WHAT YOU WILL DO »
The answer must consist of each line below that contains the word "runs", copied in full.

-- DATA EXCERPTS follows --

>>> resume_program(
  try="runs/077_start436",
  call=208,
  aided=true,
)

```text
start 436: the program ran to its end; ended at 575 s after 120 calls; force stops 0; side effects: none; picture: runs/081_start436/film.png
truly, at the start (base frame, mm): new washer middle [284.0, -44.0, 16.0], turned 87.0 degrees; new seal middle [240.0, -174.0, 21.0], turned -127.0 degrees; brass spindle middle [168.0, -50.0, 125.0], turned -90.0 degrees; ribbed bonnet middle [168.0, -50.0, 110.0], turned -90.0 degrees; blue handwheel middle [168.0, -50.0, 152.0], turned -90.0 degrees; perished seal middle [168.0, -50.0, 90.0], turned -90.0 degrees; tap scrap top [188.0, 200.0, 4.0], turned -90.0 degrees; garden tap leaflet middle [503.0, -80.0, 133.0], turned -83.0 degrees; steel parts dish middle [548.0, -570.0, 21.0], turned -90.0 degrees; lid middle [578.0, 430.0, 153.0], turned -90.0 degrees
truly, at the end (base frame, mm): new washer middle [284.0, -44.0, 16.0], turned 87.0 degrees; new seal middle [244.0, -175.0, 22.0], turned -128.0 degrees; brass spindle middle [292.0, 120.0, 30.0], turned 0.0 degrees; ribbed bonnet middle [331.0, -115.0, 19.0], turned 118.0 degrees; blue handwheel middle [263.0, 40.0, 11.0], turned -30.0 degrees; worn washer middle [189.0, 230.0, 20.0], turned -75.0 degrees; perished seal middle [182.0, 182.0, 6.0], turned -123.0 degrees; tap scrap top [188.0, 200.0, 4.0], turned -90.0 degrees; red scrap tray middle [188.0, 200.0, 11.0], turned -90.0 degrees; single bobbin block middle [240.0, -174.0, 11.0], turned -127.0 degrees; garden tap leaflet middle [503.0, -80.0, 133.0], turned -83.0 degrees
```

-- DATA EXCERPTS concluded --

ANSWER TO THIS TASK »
  try="runs/077_start436",
start 436: the program ran to its end; ended at 575 s after 120 calls; force stops 0; side effects: none; picture: runs/081_start436/film.png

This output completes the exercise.